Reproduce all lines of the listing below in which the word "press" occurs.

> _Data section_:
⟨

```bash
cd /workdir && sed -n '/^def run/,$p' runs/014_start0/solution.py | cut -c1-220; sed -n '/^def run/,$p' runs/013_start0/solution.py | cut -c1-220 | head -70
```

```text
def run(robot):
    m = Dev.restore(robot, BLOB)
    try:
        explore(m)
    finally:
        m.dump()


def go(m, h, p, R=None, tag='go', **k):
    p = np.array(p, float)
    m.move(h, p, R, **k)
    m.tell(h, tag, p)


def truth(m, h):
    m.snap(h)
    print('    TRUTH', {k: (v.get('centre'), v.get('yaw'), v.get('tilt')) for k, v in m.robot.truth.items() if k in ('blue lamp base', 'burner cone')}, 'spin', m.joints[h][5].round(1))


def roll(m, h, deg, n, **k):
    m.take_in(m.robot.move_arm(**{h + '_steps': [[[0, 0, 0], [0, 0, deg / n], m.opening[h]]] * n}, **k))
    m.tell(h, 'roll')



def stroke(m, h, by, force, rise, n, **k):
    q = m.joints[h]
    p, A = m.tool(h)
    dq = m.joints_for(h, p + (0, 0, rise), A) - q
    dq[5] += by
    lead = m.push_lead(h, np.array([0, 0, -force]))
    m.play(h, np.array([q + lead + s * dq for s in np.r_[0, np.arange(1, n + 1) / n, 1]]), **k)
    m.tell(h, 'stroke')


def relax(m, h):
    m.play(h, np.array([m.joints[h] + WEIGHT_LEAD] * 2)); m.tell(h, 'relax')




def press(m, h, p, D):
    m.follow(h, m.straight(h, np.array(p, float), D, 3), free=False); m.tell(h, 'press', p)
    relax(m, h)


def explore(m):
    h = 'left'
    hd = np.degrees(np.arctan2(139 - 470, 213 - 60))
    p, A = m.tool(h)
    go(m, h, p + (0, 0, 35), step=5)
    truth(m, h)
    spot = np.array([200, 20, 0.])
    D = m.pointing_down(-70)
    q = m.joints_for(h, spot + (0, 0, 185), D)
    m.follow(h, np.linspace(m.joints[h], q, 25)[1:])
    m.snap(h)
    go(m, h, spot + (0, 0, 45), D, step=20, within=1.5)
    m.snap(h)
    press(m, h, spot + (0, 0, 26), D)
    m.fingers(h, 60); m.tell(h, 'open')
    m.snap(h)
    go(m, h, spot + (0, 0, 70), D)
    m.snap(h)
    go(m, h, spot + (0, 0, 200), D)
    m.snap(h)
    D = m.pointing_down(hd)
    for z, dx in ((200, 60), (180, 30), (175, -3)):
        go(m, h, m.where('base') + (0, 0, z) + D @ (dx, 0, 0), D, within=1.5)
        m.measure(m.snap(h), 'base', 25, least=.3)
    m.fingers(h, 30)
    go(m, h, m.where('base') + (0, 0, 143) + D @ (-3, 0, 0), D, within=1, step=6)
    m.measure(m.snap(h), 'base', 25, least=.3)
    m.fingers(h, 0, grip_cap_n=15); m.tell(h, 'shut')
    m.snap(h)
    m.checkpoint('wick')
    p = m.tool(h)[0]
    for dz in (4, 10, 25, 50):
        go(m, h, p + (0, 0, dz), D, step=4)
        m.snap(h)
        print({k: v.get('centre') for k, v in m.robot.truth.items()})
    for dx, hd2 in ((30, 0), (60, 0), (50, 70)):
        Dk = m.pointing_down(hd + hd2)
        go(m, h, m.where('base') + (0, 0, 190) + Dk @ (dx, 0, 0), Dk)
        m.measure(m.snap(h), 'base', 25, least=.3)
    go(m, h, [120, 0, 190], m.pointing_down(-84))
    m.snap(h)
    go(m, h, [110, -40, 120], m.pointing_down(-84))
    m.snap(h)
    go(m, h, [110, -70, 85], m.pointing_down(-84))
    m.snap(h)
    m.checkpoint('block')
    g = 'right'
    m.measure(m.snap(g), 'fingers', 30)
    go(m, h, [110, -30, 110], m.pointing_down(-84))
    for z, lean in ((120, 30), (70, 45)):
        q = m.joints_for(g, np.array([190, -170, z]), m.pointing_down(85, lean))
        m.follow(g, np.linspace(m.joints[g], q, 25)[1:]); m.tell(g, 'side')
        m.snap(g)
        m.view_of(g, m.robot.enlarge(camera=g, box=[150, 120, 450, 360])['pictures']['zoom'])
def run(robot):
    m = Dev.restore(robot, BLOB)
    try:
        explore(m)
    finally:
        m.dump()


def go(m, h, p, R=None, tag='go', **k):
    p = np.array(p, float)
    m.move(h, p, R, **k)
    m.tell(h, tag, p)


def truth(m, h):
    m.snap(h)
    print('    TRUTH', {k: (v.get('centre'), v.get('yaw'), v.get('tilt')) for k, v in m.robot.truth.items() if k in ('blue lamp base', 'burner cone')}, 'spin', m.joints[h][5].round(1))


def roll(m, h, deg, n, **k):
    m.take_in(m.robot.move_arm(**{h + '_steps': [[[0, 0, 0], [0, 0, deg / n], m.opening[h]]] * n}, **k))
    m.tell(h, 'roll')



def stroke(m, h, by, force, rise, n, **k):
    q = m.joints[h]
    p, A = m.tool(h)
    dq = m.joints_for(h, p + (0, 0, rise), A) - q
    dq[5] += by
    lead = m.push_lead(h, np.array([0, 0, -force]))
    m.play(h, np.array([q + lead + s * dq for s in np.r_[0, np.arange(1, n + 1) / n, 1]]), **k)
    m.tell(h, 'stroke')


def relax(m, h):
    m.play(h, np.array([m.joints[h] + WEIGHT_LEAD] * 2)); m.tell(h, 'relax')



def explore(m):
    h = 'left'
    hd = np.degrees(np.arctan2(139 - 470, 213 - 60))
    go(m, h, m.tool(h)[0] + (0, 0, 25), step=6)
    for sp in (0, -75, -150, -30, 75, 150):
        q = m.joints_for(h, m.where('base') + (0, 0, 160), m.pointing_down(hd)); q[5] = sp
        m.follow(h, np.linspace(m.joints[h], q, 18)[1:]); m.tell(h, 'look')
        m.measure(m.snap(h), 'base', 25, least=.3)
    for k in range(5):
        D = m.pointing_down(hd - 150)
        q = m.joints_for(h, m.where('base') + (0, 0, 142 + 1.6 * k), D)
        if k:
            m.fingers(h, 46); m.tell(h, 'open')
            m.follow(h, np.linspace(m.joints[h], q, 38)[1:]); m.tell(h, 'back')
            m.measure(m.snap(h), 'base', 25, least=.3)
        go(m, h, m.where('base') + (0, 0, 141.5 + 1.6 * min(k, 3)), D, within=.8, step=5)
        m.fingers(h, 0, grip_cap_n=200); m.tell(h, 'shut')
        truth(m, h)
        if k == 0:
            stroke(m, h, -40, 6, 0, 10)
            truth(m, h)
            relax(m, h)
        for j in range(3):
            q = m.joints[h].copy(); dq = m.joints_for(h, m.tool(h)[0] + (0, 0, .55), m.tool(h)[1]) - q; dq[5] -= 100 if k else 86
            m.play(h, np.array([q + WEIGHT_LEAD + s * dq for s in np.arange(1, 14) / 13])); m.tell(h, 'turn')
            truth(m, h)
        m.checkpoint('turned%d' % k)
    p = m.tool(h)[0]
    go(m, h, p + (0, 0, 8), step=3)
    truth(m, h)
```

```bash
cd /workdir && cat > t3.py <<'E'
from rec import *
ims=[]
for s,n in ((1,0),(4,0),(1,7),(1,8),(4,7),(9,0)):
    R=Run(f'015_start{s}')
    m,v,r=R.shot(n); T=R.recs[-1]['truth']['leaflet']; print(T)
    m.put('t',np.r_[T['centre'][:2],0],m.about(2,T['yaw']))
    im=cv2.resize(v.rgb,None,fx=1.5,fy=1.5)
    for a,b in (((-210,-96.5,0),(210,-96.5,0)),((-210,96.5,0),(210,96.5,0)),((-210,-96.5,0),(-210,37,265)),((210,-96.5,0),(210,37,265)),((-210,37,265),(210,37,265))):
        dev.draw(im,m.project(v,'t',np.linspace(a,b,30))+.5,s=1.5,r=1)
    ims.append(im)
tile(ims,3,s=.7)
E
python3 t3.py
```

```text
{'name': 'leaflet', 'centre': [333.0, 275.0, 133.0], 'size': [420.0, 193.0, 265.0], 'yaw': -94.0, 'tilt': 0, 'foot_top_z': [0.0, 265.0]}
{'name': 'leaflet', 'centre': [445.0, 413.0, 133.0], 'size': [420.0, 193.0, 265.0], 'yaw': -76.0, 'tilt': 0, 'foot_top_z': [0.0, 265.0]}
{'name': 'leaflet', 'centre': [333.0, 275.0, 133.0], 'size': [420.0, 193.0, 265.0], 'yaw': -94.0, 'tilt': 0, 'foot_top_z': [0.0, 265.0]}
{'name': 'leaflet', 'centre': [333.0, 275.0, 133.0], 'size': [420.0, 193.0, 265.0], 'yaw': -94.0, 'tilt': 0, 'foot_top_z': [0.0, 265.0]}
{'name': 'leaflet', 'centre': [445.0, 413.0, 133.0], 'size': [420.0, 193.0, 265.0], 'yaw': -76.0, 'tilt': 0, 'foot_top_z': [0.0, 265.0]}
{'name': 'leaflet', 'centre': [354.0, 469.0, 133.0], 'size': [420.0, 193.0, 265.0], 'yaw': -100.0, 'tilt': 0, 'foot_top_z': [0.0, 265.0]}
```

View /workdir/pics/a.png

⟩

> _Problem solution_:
def press(m, h, p, D):
    m.follow(h, m.straight(h, np.array(p, float), D, 3), free=False); m.tell(h, 'press', p)
    press(m, h, spot + (0, 0, 26), D)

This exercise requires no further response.